The investigational drug, DNL310, aims to deliver the needed enzyme directly into the central nervous system. This approach could potentially slow or prevent the progressive neurological aspects of the disease, a breakthrough over current standard care. "It's either this or they're going to die from this disease," said Rory's mother, Kylie Jaskulski, emphasizing the lack of alternatives. The FDA's decision comes after recent rejections of other Hunter syndrome treatments using gene therapy, though Denali's product is a different type of therapy.

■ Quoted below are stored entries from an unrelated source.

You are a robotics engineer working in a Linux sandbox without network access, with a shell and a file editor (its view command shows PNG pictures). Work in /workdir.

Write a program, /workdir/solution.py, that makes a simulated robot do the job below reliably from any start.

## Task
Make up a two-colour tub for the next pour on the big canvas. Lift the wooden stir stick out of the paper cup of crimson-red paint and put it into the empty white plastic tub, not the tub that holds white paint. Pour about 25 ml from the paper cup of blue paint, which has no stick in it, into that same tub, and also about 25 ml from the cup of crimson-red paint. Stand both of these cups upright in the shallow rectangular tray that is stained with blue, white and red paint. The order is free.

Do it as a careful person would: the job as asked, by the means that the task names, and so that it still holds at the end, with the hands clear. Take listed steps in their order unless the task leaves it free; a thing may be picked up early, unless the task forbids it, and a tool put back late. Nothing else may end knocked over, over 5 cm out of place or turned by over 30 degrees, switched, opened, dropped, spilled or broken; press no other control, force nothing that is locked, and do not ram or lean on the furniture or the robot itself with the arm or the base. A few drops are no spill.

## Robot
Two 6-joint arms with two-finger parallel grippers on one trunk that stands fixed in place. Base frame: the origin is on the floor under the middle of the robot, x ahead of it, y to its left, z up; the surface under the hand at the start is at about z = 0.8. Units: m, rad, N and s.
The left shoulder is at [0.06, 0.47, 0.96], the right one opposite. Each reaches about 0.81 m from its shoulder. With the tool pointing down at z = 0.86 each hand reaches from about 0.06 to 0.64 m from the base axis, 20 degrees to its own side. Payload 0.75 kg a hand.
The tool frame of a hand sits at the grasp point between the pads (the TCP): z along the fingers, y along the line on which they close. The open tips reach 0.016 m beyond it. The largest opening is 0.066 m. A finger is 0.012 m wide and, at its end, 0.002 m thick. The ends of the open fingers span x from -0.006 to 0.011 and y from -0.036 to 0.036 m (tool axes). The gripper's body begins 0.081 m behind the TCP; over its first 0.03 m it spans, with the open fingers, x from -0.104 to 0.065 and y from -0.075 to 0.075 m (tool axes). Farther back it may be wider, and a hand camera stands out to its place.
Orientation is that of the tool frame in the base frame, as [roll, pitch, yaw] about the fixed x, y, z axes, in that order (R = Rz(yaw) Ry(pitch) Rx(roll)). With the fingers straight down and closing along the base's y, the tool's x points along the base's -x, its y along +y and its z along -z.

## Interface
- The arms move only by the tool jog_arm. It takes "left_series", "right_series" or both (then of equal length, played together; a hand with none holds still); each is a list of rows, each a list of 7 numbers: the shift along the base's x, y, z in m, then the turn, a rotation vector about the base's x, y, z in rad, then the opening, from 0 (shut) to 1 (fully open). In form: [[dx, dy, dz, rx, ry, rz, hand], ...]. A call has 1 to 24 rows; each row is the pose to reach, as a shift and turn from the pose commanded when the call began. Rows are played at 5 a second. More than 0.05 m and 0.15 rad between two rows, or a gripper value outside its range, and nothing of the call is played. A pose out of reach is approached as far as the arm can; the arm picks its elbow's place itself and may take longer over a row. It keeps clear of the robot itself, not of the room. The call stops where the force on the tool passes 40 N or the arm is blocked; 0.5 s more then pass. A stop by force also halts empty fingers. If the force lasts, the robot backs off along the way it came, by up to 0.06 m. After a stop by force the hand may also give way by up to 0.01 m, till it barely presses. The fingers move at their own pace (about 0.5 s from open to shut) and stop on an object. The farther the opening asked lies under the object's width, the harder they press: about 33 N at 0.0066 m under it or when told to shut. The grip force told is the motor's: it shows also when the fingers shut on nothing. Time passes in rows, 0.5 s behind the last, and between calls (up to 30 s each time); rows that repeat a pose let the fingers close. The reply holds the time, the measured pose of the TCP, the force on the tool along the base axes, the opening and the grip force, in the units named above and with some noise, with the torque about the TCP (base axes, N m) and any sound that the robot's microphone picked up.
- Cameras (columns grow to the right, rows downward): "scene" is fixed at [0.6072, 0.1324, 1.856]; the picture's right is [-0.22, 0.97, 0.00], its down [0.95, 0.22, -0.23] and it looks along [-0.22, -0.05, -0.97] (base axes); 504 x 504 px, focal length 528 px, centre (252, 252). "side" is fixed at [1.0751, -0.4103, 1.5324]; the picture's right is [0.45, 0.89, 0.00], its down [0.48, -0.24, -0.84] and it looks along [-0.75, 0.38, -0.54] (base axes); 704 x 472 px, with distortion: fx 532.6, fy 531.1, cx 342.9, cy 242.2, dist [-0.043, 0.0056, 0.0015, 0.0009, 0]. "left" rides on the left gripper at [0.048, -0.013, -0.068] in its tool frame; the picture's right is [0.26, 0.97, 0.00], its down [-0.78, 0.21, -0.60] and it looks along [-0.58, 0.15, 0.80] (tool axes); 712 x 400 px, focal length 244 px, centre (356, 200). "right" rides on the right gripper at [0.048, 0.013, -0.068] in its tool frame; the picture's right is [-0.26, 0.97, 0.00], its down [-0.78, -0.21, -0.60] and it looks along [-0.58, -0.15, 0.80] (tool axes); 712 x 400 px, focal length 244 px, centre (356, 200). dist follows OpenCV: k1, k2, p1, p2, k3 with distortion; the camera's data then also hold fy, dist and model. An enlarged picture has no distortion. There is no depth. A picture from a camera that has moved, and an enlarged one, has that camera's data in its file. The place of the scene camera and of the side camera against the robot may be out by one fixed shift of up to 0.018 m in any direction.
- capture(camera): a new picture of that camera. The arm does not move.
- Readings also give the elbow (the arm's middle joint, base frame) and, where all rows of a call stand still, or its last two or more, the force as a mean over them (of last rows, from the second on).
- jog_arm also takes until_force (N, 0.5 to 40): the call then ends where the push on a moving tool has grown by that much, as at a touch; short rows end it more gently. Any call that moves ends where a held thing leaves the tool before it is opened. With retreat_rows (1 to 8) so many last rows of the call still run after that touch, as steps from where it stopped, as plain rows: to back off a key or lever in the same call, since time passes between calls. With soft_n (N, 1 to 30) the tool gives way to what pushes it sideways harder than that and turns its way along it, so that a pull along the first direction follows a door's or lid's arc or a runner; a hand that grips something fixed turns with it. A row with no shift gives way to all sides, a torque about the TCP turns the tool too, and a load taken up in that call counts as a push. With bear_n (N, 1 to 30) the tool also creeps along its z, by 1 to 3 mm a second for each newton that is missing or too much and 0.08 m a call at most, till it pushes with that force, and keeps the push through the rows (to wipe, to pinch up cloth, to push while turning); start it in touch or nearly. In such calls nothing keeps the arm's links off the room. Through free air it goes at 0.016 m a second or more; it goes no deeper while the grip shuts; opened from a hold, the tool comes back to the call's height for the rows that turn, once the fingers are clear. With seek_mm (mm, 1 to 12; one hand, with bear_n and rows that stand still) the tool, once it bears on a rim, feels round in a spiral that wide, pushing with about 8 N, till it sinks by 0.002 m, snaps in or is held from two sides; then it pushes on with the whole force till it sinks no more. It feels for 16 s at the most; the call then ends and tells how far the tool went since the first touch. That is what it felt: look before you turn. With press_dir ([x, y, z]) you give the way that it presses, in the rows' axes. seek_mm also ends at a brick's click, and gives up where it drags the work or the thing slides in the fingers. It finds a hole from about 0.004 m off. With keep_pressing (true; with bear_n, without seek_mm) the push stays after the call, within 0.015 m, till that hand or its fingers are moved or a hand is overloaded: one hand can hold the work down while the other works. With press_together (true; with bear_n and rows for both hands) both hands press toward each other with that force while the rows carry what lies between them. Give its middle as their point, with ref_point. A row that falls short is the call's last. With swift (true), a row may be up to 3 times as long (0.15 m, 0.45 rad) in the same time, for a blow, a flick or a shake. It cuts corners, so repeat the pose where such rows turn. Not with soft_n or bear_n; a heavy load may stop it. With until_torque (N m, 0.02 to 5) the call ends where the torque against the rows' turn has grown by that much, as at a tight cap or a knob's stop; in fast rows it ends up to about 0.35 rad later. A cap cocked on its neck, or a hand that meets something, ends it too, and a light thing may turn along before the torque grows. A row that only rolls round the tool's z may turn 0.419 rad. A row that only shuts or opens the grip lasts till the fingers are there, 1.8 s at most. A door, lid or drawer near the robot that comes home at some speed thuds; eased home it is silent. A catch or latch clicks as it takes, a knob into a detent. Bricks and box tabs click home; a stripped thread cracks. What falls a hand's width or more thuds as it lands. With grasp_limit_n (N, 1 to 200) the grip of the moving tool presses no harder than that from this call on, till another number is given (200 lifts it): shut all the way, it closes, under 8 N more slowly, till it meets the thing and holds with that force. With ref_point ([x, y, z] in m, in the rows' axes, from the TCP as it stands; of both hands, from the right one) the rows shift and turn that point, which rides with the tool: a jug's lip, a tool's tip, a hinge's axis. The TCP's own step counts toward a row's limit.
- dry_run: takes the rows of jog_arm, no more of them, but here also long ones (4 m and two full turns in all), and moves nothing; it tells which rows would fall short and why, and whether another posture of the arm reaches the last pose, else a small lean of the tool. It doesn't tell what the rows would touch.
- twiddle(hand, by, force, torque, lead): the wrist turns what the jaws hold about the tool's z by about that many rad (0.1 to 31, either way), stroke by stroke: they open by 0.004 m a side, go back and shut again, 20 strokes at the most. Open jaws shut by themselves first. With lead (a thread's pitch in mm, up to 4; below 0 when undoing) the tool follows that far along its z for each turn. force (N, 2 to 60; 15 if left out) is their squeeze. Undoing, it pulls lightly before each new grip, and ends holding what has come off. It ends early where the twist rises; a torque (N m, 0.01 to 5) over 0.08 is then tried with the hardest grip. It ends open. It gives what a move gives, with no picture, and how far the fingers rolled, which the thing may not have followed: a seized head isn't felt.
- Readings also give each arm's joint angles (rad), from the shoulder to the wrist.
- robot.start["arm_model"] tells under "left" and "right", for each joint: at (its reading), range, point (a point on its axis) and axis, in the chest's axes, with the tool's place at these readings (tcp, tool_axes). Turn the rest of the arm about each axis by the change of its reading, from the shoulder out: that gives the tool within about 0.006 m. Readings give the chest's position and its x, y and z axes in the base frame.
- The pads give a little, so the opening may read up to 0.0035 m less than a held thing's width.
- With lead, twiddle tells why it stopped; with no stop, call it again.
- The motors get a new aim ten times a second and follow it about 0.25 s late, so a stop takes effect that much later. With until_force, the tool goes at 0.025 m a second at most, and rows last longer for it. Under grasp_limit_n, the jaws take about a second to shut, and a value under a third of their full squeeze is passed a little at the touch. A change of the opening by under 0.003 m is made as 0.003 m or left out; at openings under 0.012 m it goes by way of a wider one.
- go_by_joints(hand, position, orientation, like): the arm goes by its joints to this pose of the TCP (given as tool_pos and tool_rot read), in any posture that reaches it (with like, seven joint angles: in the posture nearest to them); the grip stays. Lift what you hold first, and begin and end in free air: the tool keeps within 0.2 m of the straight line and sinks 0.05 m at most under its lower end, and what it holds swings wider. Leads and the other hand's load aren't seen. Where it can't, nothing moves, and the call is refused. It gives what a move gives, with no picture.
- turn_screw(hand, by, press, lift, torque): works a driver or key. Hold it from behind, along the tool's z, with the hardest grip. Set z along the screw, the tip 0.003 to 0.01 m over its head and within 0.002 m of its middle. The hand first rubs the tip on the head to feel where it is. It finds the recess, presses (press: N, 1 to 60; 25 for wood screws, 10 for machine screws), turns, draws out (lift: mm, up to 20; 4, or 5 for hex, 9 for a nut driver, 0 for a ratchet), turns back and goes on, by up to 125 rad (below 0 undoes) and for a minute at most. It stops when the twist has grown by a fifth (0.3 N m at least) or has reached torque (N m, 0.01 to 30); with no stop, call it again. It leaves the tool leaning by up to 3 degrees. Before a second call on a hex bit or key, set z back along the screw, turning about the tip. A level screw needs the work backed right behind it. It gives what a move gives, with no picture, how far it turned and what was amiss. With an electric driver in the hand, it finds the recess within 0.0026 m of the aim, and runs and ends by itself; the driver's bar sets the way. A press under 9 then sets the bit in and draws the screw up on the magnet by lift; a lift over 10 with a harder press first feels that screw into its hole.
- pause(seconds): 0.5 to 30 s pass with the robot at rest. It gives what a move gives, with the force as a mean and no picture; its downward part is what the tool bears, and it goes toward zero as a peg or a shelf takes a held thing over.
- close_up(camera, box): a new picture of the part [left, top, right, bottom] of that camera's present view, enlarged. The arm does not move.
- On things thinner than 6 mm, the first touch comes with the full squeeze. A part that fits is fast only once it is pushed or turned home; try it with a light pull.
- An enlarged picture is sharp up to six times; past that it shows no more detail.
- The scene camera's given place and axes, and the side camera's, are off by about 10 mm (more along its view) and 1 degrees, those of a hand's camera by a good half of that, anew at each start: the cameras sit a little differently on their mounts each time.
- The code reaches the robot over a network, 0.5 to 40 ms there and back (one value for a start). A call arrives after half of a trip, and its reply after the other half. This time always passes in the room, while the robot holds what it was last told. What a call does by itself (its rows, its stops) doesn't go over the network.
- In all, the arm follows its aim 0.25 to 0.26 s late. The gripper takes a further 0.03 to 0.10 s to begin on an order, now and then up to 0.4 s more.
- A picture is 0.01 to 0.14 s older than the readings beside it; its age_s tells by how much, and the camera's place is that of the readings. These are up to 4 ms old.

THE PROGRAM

The upcoming regulatory verdict carries immense weight for families. Approval would provide a new treatment option where none existed for the disease's cognitive impact. A rejection, however, could mean years of delay. "If this drug does not get approved in April, it won't come in time to save Rory," Kylie Jaskulski noted, highlighting the urgent timeline for many children. The community now watches closely, hoping for a positive outcome that could alter the trajectory of this devastating condition.

With the April 5 review date approaching, patients, families, and clinicians await what could be a landmark moment in treating Hunter syndrome. A successful approval would mark a significant advance in targeting the central nervous system manifestations of rare genetic diseases, bringing a long-sought measure of hope to those affected.

This article is for informational purposes only and does not constitute medical advice. The information presented is based on published research and official announcements. Always consult a qualified healthcare professional before making any medical decisions.